Google on Thursday announced that it will be working with a federal government contractor to help the US Navy modernize the way it maintains and repairs its vessels and facilities. More specifically, the contractor, Simple Technology Solutions (STS), will use Google Cloud's AI and machine learning technologies to analyze drone-captured images of vessels and facilities.
STS is a small business that specializes in building multi-cloud systems for the federal government. It won the deal with the US Navy through the Small Business Innovation Research program, which is open to US businesses with no more than 500 employees.
Google declined to say how much the deal was worth to STS or to Google.

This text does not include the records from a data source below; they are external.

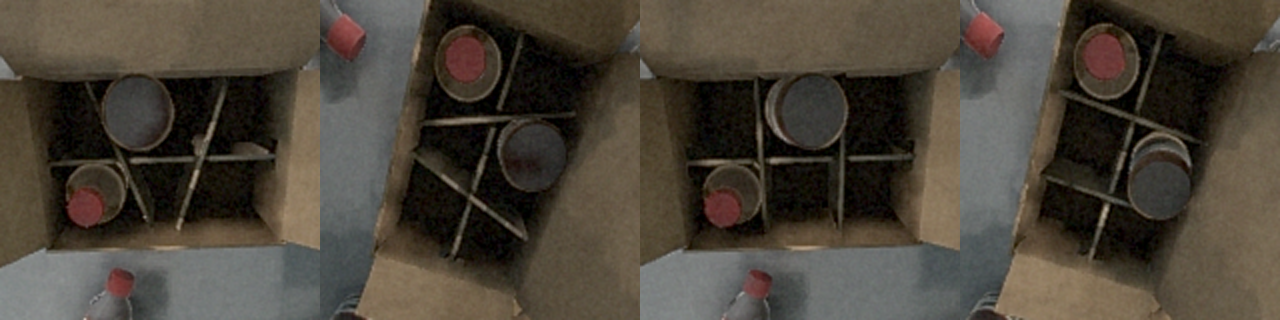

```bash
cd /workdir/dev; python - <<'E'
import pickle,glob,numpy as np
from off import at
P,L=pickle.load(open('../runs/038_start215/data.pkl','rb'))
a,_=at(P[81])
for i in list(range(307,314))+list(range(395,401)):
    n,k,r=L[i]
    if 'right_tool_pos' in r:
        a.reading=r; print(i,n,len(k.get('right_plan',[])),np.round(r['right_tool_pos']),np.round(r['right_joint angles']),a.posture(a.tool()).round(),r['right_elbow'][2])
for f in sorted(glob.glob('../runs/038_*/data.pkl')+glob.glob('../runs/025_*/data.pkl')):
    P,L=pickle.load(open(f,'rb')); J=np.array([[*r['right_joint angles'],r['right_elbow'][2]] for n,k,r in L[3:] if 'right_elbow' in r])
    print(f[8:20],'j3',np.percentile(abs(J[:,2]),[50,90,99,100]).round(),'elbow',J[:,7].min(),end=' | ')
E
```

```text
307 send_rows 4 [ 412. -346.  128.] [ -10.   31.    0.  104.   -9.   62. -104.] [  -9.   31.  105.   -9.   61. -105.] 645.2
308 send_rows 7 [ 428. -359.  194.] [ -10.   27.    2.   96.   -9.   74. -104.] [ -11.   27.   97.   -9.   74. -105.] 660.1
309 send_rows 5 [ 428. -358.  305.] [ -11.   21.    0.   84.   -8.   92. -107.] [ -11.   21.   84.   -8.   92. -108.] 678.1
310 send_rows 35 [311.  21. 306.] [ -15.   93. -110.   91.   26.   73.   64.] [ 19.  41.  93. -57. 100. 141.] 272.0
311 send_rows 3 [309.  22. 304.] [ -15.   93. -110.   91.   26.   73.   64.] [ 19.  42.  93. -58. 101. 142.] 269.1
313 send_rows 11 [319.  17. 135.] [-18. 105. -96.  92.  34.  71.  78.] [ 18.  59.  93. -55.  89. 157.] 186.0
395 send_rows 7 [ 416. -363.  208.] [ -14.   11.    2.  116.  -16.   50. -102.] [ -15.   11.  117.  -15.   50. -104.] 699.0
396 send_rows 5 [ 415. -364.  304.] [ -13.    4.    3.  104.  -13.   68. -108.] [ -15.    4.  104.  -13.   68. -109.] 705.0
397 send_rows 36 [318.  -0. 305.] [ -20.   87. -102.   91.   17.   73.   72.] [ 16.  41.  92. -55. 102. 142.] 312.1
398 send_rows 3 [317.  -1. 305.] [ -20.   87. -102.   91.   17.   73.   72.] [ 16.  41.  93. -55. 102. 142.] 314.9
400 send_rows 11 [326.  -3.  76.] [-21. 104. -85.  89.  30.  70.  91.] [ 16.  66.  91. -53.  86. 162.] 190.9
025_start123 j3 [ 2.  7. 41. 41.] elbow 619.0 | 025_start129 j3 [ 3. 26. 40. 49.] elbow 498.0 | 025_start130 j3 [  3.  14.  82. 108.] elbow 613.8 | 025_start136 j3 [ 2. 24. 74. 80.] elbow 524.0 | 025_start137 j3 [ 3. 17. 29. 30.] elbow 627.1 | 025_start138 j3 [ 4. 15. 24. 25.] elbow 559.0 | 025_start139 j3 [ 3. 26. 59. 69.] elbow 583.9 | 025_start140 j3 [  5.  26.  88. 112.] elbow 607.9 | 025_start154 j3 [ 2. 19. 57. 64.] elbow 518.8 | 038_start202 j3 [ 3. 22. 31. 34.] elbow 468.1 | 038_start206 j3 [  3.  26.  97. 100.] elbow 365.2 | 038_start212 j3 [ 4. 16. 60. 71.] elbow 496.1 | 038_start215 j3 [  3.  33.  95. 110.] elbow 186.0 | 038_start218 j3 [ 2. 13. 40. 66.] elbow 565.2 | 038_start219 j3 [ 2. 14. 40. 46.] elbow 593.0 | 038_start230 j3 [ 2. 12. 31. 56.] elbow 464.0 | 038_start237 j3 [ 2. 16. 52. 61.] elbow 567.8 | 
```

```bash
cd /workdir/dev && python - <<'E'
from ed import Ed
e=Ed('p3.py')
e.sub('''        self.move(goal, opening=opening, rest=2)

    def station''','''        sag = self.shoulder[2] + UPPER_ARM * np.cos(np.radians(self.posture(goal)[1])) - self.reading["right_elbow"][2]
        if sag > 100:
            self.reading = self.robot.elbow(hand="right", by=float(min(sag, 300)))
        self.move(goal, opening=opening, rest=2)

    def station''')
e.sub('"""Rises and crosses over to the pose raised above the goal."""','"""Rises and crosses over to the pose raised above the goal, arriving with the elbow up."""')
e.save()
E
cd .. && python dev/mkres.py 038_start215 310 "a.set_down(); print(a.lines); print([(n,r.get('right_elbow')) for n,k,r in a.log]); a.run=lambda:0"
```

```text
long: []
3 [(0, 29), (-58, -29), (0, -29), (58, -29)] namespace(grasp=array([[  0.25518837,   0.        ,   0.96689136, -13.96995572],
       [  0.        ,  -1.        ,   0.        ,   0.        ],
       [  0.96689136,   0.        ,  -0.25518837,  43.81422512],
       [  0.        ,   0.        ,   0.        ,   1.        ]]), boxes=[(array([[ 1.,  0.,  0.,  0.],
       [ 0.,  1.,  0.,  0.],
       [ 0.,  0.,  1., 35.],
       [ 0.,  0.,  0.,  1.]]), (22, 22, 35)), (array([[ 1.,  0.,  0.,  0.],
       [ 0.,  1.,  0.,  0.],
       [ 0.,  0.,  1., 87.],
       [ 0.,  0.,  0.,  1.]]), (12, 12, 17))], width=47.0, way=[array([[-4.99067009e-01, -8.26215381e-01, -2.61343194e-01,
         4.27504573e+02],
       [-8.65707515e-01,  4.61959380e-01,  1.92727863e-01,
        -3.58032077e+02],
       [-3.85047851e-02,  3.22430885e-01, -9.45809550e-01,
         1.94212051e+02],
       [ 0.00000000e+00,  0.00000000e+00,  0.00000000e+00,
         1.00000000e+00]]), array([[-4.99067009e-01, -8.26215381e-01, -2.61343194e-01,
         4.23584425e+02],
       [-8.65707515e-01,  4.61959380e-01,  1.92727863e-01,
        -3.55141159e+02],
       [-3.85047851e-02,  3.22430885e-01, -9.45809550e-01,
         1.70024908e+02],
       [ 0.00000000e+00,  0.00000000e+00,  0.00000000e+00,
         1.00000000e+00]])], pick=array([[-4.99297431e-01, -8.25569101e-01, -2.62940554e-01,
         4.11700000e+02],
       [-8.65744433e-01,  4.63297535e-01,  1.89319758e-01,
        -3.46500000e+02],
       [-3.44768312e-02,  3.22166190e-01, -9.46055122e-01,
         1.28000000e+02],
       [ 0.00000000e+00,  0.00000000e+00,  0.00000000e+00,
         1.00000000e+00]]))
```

However, it noted that the Navy currently spends billions per year on maintaining and repairing its fleet of vessels and other platforms like aircraft and facilities.
During the first phase of the project, STS will use Google Cloud AutoML to build models to identify corrosion on vessels. They'll use tens of thousands of images from the public domain as well as images captured by drones. Then, STS will work with corrosion experts within the Navy to label and train data using Google Cloud's AI Platform Data Labeling Service. From there, STS will iteratively train, validate and improve the models using custom inspection drone flight data. It plans to use Google Cloud Storage for processing the data.
"This is about automation, saving time and money, and keeping inspectors out of harm's way," STS CTO Aaron Kilinski, said in a statement. "The initial goal for Phase I is to build a model that detects corrosion in drone images with a very high degree of accuracy. The ultimate goal, however, is to move from detection to prediction by expanding the subjects and sensors, and eventually integrating with Navy systems."
While Google is a subcontractor for this particular project, the cloud company does have multiple contracts with branches of the US Defense Department. In May, for instance, Google Cloud announced that a unit within the DoD would use its Anthos platform to build a multi-cloud management platform for detecting and responding to cyber threats across the globe.
In spite of Google's close work with the US government, Republican members of Congress used an antitrust hearing last month to question Google's patriotism. Rep. Ken Buck of Colorado and other Republicans questioned why Google in 2018 pulled out of the Pentagon's Project Maven but works with the Chinese military. Google CEO Sundar Pichai called the allegations that it works with the Chinese military "absolutely false." The Google chief executive added that the company is "deeply committed" to supporting the military and the US government.